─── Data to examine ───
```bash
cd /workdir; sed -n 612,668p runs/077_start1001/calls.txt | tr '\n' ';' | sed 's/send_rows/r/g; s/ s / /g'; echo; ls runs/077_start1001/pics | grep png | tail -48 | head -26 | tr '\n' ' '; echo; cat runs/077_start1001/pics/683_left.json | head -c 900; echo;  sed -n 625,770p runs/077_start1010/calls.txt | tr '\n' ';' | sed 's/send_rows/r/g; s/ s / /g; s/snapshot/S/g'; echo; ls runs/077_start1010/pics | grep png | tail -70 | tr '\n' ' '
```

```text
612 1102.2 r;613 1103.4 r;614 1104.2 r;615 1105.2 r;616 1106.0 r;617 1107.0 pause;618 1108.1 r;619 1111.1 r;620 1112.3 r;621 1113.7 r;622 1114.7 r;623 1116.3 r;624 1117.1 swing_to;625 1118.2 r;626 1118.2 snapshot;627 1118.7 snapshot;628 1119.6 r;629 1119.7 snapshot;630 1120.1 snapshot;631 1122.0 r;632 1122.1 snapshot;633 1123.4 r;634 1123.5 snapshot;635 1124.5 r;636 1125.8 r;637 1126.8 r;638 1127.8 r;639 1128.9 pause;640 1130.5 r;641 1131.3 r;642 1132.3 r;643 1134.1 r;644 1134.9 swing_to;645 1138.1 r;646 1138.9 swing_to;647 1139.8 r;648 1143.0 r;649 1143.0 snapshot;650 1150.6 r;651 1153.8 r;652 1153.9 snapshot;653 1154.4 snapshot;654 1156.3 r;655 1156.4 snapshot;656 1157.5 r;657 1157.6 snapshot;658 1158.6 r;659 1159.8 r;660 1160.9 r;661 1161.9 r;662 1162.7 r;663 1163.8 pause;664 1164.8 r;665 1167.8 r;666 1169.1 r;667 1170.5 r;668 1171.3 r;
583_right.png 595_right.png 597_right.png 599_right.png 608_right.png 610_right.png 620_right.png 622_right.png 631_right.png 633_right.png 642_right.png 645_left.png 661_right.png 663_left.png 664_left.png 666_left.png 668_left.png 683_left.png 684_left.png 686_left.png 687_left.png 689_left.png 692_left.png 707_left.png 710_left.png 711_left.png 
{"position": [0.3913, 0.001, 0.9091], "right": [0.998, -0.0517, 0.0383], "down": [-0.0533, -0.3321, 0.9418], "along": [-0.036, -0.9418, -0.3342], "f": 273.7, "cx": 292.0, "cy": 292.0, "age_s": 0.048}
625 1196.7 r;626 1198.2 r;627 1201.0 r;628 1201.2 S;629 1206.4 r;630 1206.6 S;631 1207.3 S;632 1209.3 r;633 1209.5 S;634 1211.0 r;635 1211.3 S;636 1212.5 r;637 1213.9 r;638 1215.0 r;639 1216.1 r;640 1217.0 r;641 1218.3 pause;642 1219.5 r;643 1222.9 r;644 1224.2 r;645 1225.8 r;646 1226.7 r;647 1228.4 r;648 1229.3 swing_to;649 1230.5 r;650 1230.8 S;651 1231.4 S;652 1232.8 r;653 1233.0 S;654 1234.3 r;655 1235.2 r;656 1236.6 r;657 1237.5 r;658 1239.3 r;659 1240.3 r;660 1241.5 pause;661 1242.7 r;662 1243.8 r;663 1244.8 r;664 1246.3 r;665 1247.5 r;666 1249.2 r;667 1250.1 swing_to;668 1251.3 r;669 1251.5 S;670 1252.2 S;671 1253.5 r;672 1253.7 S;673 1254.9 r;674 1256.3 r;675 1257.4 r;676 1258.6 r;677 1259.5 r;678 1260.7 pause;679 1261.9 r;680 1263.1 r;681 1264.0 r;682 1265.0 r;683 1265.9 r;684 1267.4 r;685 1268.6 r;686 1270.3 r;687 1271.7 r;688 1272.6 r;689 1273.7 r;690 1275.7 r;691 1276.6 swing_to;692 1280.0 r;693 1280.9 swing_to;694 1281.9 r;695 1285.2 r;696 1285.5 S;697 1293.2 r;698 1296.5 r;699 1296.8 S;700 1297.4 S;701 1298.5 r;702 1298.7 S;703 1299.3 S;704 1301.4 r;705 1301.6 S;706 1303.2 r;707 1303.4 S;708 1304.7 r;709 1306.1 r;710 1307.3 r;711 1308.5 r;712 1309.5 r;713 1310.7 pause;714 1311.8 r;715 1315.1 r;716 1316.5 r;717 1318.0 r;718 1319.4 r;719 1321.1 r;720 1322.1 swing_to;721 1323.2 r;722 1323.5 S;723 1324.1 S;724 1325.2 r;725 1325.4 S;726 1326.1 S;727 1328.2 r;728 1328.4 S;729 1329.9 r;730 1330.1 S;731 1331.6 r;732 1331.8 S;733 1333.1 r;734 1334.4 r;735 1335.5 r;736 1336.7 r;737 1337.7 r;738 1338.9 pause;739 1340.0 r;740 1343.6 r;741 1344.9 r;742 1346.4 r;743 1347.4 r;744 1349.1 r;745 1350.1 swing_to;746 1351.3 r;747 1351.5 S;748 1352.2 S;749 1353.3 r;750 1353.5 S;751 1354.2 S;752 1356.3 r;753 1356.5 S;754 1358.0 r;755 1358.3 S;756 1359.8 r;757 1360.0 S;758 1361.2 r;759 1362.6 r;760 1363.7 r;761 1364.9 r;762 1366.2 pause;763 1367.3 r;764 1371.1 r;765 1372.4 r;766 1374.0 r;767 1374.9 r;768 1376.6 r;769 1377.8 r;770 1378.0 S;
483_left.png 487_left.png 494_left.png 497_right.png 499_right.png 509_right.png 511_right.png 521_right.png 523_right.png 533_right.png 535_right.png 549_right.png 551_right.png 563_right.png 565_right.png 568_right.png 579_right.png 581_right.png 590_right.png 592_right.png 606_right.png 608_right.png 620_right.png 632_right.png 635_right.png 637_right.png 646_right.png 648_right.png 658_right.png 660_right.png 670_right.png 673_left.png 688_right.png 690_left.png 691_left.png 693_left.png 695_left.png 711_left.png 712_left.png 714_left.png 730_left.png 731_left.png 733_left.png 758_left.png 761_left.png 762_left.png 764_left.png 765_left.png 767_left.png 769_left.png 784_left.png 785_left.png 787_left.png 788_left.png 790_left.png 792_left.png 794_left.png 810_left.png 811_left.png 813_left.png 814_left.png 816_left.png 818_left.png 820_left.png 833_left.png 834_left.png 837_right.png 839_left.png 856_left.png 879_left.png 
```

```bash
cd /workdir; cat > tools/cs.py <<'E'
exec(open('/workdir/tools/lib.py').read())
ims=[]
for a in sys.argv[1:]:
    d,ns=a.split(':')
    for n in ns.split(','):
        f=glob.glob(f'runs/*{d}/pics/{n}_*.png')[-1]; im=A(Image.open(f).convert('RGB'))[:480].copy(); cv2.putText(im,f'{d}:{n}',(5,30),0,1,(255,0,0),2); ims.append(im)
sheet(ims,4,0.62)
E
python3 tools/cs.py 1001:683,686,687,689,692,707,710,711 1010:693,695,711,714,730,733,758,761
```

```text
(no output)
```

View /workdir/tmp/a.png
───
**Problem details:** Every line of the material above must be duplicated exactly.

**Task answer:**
```bash
cd /workdir; sed -n 612,668p runs/077_start1001/calls.txt | tr '\n' ';' | sed 's/send_rows/r/g; s/ s / /g'; echo; ls runs/077_start1001/pics | grep png | tail -48 | head -26 | tr '\n' ' '; echo; cat runs/077_start1001/pics/683_left.json | head -c 900; echo;  sed -n 625,770p runs/077_start1010/calls.txt | tr '\n' ';' | sed 's/send_rows/r/g; s/ s / /g; s/snapshot/S/g'; echo; ls runs/077_start1010/pics | grep png | tail -70 | tr '\n' ' '
```

```text
612 1102.2 r;613 1103.4 r;614 1104.2 r;615 1105.2 r;616 1106.0 r;617 1107.0 pause;618 1108.1 r;619 1111.1 r;620 1112.3 r;621 1113.7 r;622 1114.7 r;623 1116.3 r;624 1117.1 swing_to;625 1118.2 r;626 1118.2 snapshot;627 1118.7 snapshot;628 1119.6 r;629 1119.7 snapshot;630 1120.1 snapshot;631 1122.0 r;632 1122.1 snapshot;633 1123.4 r;634 1123.5 snapshot;635 1124.5 r;636 1125.8 r;637 1126.8 r;638 1127.8 r;639 1128.9 pause;640 1130.5 r;641 1131.3 r;642 1132.3 r;643 1134.1 r;644 1134.9 swing_to;645 1138.1 r;646 1138.9 swing_to;647 1139.8 r;648 1143.0 r;649 1143.0 snapshot;650 1150.6 r;651 1153.8 r;652 1153.9 snapshot;653 1154.4 snapshot;654 1156.3 r;655 1156.4 snapshot;656 1157.5 r;657 1157.6 snapshot;658 1158.6 r;659 1159.8 r;660 1160.9 r;661 1161.9 r;662 1162.7 r;663 1163.8 pause;664 1164.8 r;665 1167.8 r;666 1169.1 r;667 1170.5 r;668 1171.3 r;
583_right.png 595_right.png 597_right.png 599_right.png 608_right.png 610_right.png 620_right.png 622_right.png 631_right.png 633_right.png 642_right.png 645_left.png 661_right.png 663_left.png 664_left.png 666_left.png 668_left.png 683_left.png 684_left.png 686_left.png 687_left.png 689_left.png 692_left.png 707_left.png 710_left.png 711_left.png 
{"position": [0.3913, 0.001, 0.9091], "right": [0.998, -0.0517, 0.0383], "down": [-0.0533, -0.3321, 0.9418], "along": [-0.036, -0.9418, -0.3342], "f": 273.7, "cx": 292.0, "cy": 292.0, "age_s": 0.048}
625 1196.7 r;626 1198.2 r;627 1201.0 r;628 1201.2 S;629 1206.4 r;630 1206.6 S;631 1207.3 S;632 1209.3 r;633 1209.5 S;634 1211.0 r;635 1211.3 S;636 1212.5 r;637 1213.9 r;638 1215.0 r;639 1216.1 r;640 1217.0 r;641 1218.3 pause;642 1219.5 r;643 1222.9 r;644 1224.2 r;645 1225.8 r;646 1226.7 r;647 1228.4 r;648 1229.3 swing_to;649 1230.5 r;650 1230.8 S;651 1231.4 S;652 1232.8 r;653 1233.0 S;654 1234.3 r;655 1235.2 r;656 1236.6 r;657 1237.5 r;658 1239.3 r;659 1240.3 r;660 1241.5 pause;661 1242.7 r;662 1243.8 r;663 1244.8 r;664 1246.3 r;665 1247.5 r;666 1249.2 r;667 1250.1 swing_to;668 1251.3 r;669 1251.5 S;670 1252.2 S;671 1253.5 r;672 1253.7 S;673 1254.9 r;674 1256.3 r;675 1257.4 r;676 1258.6 r;677 1259.5 r;678 1260.7 pause;679 1261.9 r;680 1263.1 r;681 1264.0 r;682 1265.0 r;683 1265.9 r;684 1267.4 r;685 1268.6 r;686 1270.3 r;687 1271.7 r;688 1272.6 r;689 1273.7 r;690 1275.7 r;691 1276.6 swing_to;692 1280.0 r;693 1280.9 swing_to;694 1281.9 r;695 1285.2 r;696 1285.5 S;697 1293.2 r;698 1296.5 r;699 1296.8 S;700 1297.4 S;701 1298.5 r;702 1298.7 S;703 1299.3 S;704 1301.4 r;705 1301.6 S;706 1303.2 r;707 1303.4 S;708 1304.7 r;709 1306.1 r;710 1307.3 r;711 1308.5 r;712 1309.5 r;713 1310.7 pause;714 1311.8 r;715 1315.1 r;716 1316.5 r;717 1318.0 r;718 1319.4 r;719 1321.1 r;720 1322.1 swing_to;721 1323.2 r;722 1323.5 S;723 1324.1 S;724 1325.2 r;725 1325.4 S;726 1326.1 S;727 1328.2 r;728 1328.4 S;729 1329.9 r;730 1330.1 S;731 1331.6 r;732 1331.8 S;733 1333.1 r;734 1334.4 r;735 1335.5 r;736 1336.7 r;737 1337.7 r;738 1338.9 pause;739 1340.0 r;740 1343.6 r;741 1344.9 r;742 1346.4 r;743 1347.4 r;744 1349.1 r;745 1350.1 swing_to;746 1351.3 r;747 1351.5 S;748 1352.2 S;749 1353.3 r;750 1353.5 S;751 1354.2 S;752 1356.3 r;753 1356.5 S;754 1358.0 r;755 1358.3 S;756 1359.8 r;757 1360.0 S;758 1361.2 r;759 1362.6 r;760 1363.7 r;761 1364.9 r;762 1366.2 pause;763 1367.3 r;764 1371.1 r;765 1372.4 r;766 1374.0 r;767 1374.9 r;768 1376.6 r;769 1377.8 r;770 1378.0 S;
483_left.png 487_left.png 494_left.png 497_right.png 499_right.png 509_right.png 511_right.png 521_right.png 523_right.png 533_right.png 535_right.png 549_right.png 551_right.png 563_right.png 565_right.png 568_right.png 579_right.png 581_right.png 590_right.png 592_right.png 606_right.png 608_right.png 620_right.png 632_right.png 635_right.png 637_right.png 646_right.png 648_right.png 658_right.png 660_right.png 670_right.png 673_left.png 688_right.png 690_left.png 691_left.png 693_left.png 695_left.png 711_left.png 712_left.png 714_left.png 730_left.png 731_left.png 733_left.png 758_left.png 761_left.png 762_left.png 764_left.png 765_left.png 767_left.png 769_left.png 784_left.png 785_left.png 787_left.png 788_left.png 790_left.png 792_left.png 794_left.png 810_left.png 811_left.png 813_left.png 814_left.png 816_left.png 818_left.png 820_left.png 833_left.png 834_left.png 837_right.png 839_left.png 856_left.png 879_left.png 
```

```bash
cd /workdir; cat > tools/cs.py <<'E'
exec(open('/workdir/tools/lib.py').read())
ims=[]
for a in sys.argv[1:]:
    d,ns=a.split(':')
    for n in ns.split(','):
        f=glob.glob(f'runs/*{d}/pics/{n}_*.png')[-1]; im=A(Image.open(f).convert('RGB'))[:480].copy(); cv2.putText(im,f'{d}:{n}',(5,30),0,1,(255,0,0),2); ims.append(im)
sheet(ims,4,0.62)
E
python3 tools/cs.py 1001:683,686,687,689,692,707,710,711 1010:693,695,711,714,730,733,758,761
```

```text
(no output)
```

View /workdir/tmp/a.png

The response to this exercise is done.